Lintas Sektor Jadi Kunci Pencegahan dan Pengendalian Penyakit di Kecamatan Naibenu

KEFAMENANU NEWS,— Pemerintah Kecamatan Naibenu menegaskan pentingnya sinergi lintas sektor dalam upaya mencegah dan mengendalikan berbagai ancaman penyakit di tengah masyarakat.

Hal tersebut disampaikan dalam kegiatan Rapat Koordinasi, Advokasi, dan Sosialisasi dalam rangka Pencegahan dan Pengendalian Penyakit Tingkat Kecamatan Naibenu Tahun 2026, yang berlangsung di Aula Kantor Camat Naibenu, Rabu (2/9/2026).

Kegiatan diawali dengan sambutan Sekretaris Camat Naibenu, Saverinus Kobesi, S.E. Dalam sambutannya, ia menekankan bahwa menjaga kesehatan masyarakat merupakan tanggung jawab bersama yang membutuhkan keterlibatan seluruh elemen.

“Puji syukur kita panjatkan kepada Tuhan Yang Maha Kuasa karena atas berkat-Nya kita dapat berkumpul di sini dalam keadaan sehat untuk satu tujuan yang mulia, yaitu menjaga dan melindungi seluruh warga masyarakat Kecamatan Naibenu dari ancaman penyakit,” ujarnya.

Menurut Saverinus, penyakit tidak mengenal batas wilayah maupun latar belakang seseorang. Karena itu, upaya pencegahan dan pengendalian tidak dapat hanya dibebankan kepada tenaga kesehatan maupun pemerintah.

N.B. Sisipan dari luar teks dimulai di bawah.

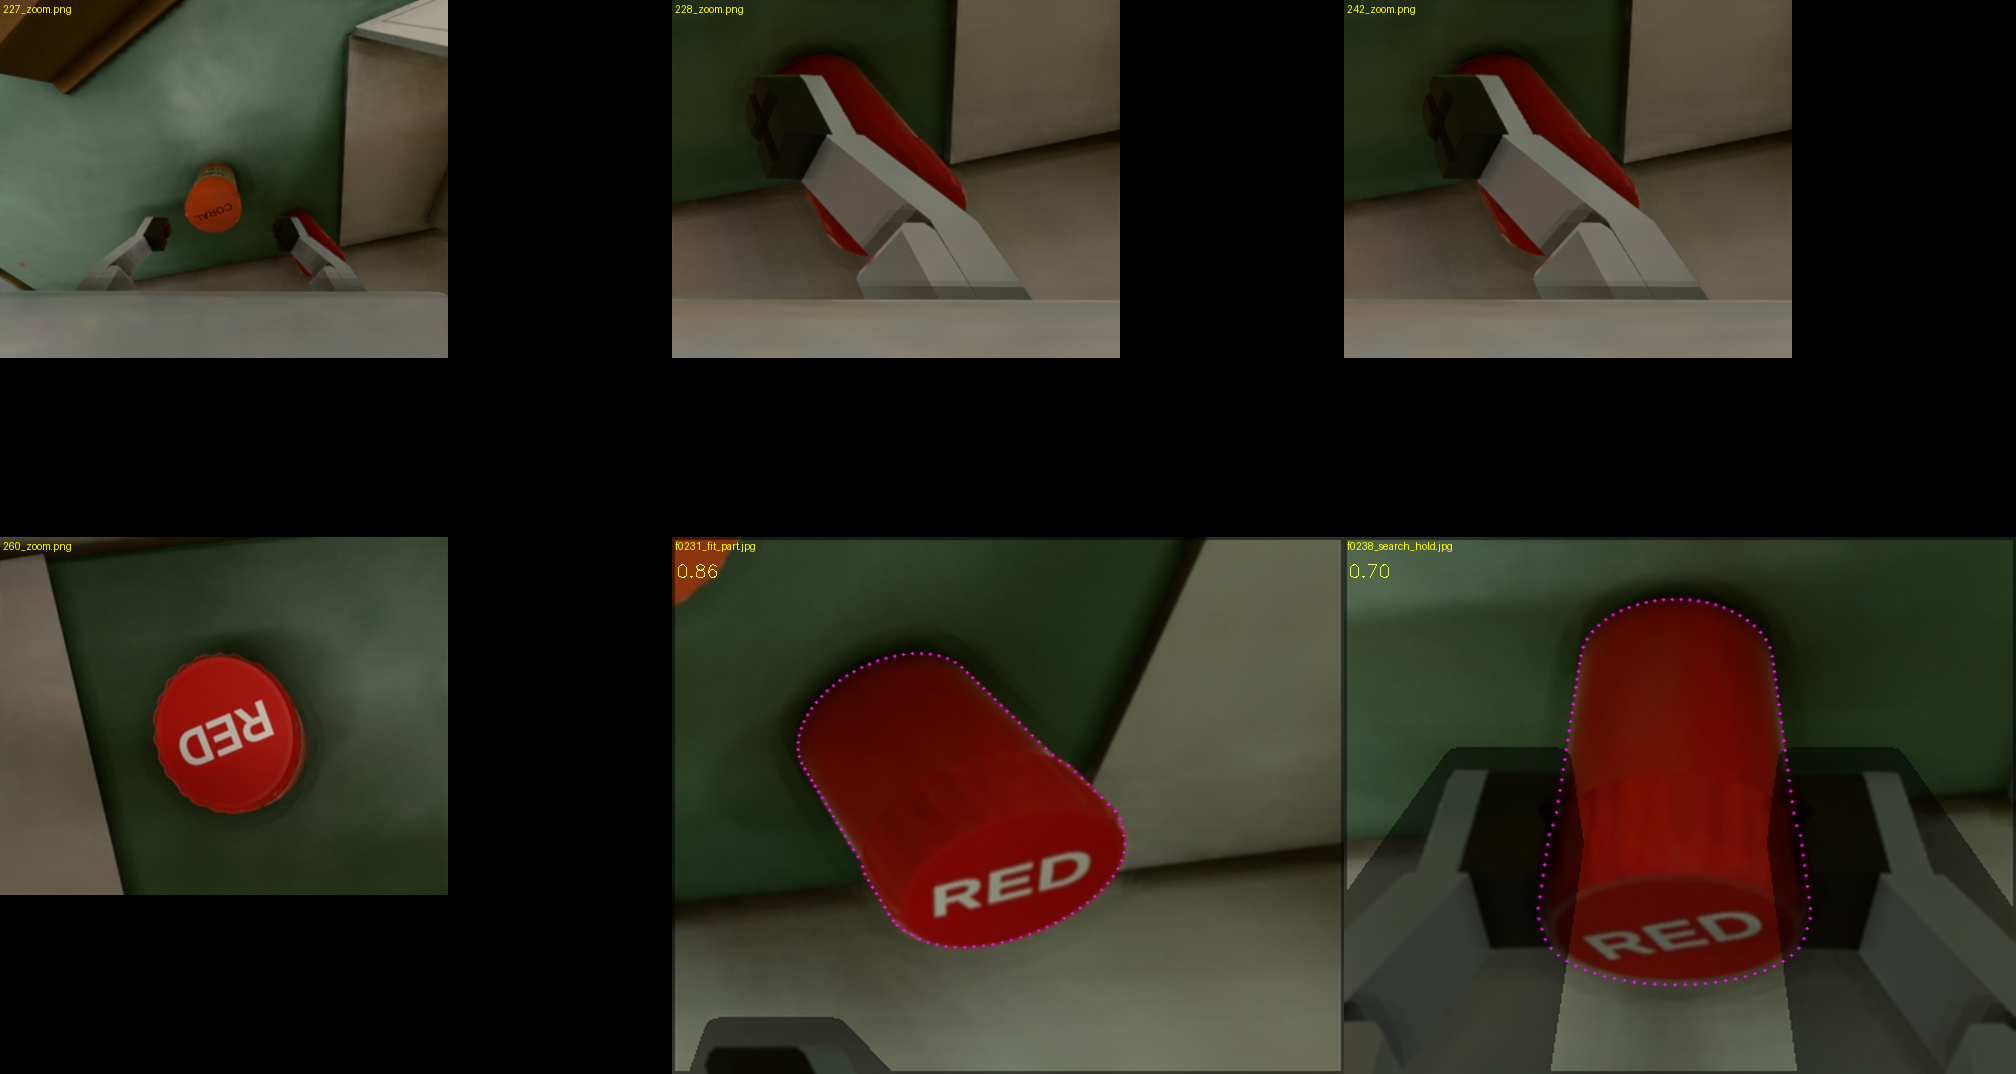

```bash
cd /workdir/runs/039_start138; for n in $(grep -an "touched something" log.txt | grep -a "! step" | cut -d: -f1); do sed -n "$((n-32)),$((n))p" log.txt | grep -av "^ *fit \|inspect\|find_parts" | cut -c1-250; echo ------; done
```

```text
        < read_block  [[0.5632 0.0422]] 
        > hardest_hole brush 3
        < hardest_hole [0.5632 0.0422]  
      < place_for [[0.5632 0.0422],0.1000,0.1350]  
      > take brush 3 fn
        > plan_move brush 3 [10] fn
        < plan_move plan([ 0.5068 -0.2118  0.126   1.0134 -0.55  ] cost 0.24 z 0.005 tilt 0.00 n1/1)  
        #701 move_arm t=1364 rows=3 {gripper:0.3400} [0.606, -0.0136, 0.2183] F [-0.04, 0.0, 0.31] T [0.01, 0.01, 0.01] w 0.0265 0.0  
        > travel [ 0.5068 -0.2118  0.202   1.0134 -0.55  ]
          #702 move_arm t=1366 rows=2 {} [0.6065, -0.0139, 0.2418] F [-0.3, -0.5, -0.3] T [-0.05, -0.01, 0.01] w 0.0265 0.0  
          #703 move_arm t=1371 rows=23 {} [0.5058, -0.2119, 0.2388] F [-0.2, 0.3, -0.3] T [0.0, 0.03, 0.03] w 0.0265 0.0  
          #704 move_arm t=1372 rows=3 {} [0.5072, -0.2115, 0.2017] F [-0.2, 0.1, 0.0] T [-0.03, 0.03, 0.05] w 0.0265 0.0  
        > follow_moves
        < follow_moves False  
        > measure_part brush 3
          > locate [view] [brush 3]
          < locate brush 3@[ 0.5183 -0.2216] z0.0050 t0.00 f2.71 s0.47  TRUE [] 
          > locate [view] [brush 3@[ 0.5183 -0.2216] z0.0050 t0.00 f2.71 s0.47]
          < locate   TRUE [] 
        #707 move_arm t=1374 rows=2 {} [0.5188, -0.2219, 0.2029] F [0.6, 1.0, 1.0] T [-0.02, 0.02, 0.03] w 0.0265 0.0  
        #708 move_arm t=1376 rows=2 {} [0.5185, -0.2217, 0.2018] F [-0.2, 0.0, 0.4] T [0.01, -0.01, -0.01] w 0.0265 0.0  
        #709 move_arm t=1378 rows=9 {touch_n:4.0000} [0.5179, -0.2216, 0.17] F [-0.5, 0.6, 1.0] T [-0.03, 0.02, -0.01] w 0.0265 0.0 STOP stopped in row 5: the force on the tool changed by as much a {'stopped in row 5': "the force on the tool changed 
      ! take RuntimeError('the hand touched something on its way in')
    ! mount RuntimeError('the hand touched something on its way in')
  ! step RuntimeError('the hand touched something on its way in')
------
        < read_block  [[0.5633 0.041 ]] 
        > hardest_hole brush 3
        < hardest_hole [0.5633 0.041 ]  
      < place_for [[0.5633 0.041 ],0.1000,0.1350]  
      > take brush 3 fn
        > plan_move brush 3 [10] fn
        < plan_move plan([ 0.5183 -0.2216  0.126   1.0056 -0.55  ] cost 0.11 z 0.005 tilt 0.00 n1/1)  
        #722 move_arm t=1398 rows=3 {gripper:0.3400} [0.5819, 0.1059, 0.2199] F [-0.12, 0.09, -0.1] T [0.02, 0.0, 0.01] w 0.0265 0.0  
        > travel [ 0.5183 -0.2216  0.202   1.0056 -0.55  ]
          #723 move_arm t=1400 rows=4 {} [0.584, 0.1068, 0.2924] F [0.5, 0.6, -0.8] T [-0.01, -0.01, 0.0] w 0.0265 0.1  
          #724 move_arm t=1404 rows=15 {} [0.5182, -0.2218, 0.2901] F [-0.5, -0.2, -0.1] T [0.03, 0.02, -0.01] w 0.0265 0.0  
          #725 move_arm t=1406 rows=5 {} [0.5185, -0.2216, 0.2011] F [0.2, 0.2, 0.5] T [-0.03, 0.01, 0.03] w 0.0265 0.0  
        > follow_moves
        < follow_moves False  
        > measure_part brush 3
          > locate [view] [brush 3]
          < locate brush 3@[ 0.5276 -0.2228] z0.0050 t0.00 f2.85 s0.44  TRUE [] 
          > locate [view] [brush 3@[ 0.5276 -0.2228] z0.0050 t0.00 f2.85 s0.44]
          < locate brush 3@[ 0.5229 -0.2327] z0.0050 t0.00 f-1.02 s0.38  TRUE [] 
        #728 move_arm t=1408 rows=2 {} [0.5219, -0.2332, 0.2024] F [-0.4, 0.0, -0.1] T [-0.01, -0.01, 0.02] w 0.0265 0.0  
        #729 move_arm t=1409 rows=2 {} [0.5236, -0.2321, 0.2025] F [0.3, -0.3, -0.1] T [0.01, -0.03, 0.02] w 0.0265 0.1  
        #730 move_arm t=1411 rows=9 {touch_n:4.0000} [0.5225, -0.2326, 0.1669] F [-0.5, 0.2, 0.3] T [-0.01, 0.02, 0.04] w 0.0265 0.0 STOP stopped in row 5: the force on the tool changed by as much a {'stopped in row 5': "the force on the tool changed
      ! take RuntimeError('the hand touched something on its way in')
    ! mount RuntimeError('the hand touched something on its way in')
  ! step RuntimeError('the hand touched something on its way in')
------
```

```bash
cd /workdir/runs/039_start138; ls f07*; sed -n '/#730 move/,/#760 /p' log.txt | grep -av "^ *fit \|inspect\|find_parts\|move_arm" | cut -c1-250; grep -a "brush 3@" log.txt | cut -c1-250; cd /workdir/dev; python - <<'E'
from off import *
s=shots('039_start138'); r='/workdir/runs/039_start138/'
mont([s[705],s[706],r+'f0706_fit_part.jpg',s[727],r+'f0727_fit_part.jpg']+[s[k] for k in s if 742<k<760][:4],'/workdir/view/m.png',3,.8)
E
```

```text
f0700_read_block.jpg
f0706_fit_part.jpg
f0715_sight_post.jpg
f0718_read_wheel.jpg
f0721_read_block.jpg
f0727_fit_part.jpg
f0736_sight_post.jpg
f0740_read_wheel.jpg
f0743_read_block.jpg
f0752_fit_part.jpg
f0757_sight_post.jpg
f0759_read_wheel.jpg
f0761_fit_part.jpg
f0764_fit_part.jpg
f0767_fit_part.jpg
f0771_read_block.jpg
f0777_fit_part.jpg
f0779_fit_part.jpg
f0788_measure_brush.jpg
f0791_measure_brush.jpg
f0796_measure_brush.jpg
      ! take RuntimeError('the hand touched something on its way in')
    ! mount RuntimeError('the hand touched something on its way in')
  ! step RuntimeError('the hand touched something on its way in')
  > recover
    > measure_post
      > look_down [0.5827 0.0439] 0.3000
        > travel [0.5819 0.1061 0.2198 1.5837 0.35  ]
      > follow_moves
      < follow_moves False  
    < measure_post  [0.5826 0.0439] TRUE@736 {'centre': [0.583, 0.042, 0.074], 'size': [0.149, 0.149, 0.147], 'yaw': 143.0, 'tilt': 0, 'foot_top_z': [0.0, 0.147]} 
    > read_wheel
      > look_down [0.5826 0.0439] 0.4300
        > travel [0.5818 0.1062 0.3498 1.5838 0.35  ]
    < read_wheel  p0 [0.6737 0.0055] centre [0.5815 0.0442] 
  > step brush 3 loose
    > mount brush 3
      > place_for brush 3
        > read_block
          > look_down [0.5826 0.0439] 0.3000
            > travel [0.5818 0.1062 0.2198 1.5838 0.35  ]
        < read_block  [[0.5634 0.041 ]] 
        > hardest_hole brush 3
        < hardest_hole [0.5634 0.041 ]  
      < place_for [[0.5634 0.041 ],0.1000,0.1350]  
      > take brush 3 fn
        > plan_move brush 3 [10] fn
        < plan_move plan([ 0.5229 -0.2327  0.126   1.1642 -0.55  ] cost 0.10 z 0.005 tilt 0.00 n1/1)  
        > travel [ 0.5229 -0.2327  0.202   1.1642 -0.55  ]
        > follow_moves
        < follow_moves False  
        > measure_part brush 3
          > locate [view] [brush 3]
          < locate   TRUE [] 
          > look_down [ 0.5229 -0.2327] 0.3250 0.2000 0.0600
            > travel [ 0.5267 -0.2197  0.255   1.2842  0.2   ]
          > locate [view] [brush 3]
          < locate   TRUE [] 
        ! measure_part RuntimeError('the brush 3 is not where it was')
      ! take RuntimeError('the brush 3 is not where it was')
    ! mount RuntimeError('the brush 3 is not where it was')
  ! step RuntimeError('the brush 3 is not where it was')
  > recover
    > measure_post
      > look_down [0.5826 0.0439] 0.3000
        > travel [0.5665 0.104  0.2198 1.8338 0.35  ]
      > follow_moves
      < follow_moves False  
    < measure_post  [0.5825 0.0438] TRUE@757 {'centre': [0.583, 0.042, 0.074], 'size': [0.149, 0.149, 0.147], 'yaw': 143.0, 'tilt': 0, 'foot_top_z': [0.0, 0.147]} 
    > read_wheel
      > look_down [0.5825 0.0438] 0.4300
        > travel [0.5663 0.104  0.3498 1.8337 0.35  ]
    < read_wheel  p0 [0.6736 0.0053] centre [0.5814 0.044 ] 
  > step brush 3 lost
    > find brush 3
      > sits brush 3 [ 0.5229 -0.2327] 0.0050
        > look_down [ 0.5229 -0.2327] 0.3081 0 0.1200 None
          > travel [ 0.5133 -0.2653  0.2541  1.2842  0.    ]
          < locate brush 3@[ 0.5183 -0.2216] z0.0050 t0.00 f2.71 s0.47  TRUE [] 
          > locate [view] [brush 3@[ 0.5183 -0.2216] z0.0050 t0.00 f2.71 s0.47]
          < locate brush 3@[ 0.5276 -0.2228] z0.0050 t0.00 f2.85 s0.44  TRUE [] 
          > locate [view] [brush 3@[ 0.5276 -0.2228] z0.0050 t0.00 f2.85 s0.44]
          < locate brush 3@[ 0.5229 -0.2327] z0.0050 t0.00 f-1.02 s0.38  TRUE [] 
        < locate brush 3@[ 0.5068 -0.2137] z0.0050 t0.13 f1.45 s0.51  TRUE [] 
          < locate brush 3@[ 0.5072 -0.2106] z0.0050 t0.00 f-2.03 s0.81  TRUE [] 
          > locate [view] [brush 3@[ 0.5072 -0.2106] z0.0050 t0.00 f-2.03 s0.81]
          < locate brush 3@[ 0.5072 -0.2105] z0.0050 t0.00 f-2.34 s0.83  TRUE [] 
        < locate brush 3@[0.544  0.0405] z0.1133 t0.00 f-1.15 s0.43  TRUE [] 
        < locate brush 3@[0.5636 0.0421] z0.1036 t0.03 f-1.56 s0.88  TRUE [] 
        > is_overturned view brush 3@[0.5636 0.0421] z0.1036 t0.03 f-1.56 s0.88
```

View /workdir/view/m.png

Suasana kegiatan Rapat Koordinasi, Advokasi, dan Sosialisasi dalam rangka Pencegahan dan Pengendalian Penyakit Tingkat Kecamatan Naibenu Tahun 2026, yang berlangsung di Aula Kantor Camat Naibenu, Rabu (2/9/2026).

“Penyakit tidak mengenal batas wilayah, tidak memilih siapa yang akan datang, dan tidak bisa dihadapi hanya oleh satu pihak saja. Pencegahan bukan tugas tenaga kesehatan semata dan bukan pula tugas pemerintah saja. Ini adalah tugas kita semua,” tegasnya.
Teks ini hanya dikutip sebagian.